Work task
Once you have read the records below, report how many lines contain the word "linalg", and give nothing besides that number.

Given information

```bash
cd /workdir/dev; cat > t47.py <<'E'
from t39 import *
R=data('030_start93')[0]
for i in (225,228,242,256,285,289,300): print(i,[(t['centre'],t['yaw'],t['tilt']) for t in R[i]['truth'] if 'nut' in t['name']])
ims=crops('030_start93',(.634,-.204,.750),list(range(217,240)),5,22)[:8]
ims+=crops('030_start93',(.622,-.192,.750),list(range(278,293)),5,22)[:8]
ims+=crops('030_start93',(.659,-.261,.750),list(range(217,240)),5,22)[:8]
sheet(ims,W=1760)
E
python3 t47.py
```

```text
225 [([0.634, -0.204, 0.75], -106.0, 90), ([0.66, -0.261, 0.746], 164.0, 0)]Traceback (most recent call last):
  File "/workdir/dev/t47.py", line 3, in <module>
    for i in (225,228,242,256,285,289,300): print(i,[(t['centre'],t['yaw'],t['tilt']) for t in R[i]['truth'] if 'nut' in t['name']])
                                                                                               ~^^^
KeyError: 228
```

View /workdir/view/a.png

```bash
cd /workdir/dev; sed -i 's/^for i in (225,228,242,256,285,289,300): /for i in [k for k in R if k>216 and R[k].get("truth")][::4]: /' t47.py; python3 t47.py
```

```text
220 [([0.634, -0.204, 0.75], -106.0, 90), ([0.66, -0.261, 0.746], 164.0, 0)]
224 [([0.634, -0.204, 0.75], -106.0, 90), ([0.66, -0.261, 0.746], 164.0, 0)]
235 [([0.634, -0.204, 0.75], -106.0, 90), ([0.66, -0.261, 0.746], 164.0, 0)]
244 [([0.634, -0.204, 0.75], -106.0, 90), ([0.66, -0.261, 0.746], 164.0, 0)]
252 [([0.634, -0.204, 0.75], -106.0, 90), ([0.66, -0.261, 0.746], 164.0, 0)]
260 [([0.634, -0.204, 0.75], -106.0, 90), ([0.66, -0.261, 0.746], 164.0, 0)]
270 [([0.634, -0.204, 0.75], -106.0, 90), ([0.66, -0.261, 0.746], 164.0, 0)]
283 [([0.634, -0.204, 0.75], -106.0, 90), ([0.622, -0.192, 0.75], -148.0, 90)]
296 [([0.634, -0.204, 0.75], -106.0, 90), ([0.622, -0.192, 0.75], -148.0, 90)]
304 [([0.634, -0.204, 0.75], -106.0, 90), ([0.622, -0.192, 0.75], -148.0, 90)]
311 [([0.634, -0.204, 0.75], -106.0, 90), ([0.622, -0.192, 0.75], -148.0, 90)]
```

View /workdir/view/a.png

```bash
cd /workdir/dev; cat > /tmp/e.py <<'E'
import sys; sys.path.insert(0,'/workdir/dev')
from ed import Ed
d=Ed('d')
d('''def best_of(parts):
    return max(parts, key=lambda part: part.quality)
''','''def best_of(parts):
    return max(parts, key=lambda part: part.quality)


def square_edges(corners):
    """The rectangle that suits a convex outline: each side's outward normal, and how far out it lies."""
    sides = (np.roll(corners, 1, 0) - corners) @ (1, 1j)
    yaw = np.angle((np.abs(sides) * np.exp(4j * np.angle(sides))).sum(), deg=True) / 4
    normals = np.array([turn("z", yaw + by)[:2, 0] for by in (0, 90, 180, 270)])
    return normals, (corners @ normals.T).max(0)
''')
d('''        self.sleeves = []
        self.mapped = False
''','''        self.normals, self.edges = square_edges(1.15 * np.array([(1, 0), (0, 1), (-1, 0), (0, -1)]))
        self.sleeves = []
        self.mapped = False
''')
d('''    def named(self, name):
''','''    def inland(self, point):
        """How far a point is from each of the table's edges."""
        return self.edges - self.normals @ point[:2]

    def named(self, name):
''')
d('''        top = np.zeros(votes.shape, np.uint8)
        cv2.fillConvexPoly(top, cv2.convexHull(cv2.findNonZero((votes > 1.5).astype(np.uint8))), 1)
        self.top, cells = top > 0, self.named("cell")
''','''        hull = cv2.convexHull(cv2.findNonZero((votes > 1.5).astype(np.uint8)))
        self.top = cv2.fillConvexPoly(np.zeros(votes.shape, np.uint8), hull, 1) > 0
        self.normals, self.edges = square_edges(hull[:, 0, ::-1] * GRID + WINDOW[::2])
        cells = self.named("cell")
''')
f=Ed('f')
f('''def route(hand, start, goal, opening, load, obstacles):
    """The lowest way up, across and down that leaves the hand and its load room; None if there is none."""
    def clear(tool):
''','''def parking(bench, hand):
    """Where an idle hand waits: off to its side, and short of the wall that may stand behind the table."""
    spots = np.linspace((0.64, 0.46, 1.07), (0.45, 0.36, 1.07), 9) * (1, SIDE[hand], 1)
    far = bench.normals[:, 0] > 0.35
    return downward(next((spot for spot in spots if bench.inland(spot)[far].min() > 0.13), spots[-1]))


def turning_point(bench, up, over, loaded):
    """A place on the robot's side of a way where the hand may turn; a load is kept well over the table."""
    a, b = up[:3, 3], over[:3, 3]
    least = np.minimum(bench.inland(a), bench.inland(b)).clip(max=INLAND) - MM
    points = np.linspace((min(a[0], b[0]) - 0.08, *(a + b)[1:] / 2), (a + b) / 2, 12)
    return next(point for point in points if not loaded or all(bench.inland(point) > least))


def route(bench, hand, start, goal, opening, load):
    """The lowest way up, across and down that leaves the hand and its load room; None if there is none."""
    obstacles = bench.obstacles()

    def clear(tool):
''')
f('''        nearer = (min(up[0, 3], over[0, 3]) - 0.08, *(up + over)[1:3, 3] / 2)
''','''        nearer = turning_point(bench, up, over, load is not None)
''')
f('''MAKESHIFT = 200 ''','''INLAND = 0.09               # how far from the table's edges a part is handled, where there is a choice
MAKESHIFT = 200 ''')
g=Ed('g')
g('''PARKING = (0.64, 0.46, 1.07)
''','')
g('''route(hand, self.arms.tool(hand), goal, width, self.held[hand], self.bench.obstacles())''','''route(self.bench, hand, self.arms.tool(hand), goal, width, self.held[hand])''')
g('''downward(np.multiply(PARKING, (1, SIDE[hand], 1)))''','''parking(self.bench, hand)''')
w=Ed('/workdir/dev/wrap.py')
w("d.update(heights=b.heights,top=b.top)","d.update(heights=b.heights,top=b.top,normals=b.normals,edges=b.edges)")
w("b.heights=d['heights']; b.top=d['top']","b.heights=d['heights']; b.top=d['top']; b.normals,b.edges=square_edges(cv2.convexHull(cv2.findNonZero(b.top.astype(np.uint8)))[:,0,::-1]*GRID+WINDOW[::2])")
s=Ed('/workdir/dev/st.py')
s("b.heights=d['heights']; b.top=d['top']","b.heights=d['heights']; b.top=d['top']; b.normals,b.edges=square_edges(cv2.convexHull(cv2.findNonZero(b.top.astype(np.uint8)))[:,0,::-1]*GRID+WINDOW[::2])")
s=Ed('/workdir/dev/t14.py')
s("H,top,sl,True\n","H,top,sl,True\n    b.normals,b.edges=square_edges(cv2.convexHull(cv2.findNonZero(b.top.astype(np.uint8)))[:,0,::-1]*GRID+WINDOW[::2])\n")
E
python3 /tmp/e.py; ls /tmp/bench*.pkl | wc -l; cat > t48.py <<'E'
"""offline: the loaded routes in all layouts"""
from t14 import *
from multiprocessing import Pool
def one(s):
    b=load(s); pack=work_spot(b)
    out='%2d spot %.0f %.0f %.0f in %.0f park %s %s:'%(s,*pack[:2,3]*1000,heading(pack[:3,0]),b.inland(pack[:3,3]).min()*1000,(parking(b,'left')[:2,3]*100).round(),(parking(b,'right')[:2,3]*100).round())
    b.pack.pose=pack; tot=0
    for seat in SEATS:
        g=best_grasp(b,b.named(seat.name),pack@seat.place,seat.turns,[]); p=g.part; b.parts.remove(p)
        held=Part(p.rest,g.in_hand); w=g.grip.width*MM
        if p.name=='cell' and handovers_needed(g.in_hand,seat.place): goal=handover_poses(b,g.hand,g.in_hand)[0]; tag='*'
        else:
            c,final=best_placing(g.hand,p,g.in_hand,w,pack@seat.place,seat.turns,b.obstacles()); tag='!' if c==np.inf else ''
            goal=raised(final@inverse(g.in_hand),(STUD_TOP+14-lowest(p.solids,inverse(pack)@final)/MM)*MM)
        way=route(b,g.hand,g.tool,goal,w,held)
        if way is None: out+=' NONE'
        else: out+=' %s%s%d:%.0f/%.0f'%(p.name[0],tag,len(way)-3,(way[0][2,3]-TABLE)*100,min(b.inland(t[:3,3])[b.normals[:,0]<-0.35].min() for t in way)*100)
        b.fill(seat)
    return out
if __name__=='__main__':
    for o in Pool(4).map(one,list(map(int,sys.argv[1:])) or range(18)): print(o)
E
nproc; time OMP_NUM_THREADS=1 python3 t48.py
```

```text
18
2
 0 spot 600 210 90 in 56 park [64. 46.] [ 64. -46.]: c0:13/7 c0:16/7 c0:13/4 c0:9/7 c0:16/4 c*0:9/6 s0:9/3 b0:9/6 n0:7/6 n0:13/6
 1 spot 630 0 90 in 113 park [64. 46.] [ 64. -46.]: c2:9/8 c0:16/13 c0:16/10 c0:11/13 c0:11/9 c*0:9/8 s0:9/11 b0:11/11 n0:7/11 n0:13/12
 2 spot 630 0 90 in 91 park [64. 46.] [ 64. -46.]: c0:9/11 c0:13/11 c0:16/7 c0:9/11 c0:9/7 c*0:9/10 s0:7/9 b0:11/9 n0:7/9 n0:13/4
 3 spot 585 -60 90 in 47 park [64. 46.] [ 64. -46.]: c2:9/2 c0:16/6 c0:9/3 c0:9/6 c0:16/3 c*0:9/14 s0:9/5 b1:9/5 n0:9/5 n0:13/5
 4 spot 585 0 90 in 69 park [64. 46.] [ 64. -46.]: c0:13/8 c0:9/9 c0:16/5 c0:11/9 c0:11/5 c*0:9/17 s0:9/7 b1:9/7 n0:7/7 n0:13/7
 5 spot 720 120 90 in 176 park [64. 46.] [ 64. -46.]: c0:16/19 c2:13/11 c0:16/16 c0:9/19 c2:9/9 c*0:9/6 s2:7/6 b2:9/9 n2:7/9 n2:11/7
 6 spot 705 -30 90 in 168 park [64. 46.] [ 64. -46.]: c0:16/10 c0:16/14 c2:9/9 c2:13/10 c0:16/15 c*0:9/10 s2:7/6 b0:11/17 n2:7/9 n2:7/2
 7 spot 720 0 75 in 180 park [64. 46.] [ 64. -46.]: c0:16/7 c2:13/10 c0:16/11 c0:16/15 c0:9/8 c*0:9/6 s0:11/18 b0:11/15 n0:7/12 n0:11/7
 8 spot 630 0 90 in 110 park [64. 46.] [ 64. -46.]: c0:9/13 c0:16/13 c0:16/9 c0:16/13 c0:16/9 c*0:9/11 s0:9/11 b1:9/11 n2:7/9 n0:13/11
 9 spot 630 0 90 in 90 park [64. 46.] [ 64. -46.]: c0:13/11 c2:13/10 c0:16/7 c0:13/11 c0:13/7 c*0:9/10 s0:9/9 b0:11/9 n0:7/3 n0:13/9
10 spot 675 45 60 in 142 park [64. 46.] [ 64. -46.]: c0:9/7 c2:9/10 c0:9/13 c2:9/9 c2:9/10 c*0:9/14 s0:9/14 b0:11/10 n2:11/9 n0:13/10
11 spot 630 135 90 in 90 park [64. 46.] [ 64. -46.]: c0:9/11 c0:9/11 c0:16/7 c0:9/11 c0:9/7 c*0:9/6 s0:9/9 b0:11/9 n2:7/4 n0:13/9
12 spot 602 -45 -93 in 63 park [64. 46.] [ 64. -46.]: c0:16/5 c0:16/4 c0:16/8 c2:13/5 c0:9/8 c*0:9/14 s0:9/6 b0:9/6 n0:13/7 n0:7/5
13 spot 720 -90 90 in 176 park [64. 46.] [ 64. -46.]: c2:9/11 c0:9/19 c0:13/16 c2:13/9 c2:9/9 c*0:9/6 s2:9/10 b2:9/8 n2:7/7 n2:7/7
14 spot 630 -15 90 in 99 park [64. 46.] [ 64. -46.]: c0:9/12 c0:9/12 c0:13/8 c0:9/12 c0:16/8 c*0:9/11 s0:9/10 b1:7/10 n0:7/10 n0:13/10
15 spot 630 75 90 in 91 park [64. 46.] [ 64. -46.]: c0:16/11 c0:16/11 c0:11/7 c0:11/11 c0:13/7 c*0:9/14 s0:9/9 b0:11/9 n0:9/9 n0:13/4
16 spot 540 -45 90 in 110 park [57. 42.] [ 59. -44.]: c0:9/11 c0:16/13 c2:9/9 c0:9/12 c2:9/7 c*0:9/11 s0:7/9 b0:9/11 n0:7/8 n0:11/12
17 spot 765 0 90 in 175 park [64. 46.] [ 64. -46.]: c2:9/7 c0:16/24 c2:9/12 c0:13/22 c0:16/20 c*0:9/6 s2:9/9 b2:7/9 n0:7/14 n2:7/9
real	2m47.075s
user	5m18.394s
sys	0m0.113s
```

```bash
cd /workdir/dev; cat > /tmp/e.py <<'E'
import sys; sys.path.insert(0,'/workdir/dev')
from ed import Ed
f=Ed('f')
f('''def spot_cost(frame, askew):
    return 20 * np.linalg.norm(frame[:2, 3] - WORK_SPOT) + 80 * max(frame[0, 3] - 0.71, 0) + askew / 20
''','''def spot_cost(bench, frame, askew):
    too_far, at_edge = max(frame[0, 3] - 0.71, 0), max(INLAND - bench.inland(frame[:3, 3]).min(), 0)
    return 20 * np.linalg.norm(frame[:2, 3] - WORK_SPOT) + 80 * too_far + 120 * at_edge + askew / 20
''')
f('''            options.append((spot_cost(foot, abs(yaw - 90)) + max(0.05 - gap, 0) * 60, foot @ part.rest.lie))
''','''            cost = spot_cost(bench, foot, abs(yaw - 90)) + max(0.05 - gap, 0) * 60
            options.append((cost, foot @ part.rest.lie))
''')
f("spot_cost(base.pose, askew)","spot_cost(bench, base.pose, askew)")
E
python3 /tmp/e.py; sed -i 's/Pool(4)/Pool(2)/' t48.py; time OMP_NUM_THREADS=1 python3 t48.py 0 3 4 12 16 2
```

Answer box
2